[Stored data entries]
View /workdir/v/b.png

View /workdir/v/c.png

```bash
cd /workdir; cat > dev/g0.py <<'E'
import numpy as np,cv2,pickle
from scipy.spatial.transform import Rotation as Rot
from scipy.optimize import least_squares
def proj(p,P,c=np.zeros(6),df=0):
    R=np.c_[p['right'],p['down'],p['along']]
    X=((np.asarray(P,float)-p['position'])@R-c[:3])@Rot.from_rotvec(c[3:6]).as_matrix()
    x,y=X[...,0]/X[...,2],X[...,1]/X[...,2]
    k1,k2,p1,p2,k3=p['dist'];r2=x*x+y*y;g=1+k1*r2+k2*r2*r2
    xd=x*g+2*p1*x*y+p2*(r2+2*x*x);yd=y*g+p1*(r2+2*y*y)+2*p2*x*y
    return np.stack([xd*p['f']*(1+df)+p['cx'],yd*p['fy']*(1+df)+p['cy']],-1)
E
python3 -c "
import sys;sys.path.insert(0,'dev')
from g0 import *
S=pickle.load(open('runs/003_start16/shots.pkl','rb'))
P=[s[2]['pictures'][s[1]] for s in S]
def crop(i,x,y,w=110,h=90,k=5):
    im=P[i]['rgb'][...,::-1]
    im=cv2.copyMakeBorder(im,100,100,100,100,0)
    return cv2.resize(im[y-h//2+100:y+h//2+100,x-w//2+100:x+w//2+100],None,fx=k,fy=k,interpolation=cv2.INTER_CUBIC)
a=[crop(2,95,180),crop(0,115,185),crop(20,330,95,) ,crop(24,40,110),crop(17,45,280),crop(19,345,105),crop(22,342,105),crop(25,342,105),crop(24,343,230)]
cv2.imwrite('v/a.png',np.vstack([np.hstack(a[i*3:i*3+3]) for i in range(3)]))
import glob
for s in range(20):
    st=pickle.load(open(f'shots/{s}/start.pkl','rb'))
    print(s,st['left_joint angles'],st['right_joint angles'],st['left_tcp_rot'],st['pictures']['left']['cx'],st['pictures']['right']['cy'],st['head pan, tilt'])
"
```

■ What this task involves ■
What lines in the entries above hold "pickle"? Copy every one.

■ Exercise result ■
import numpy as np,cv2,pickle
S=pickle.load(open('runs/003_start16/shots.pkl','rb'))
    st=pickle.load(open(f'shots/{s}/start.pkl','rb'))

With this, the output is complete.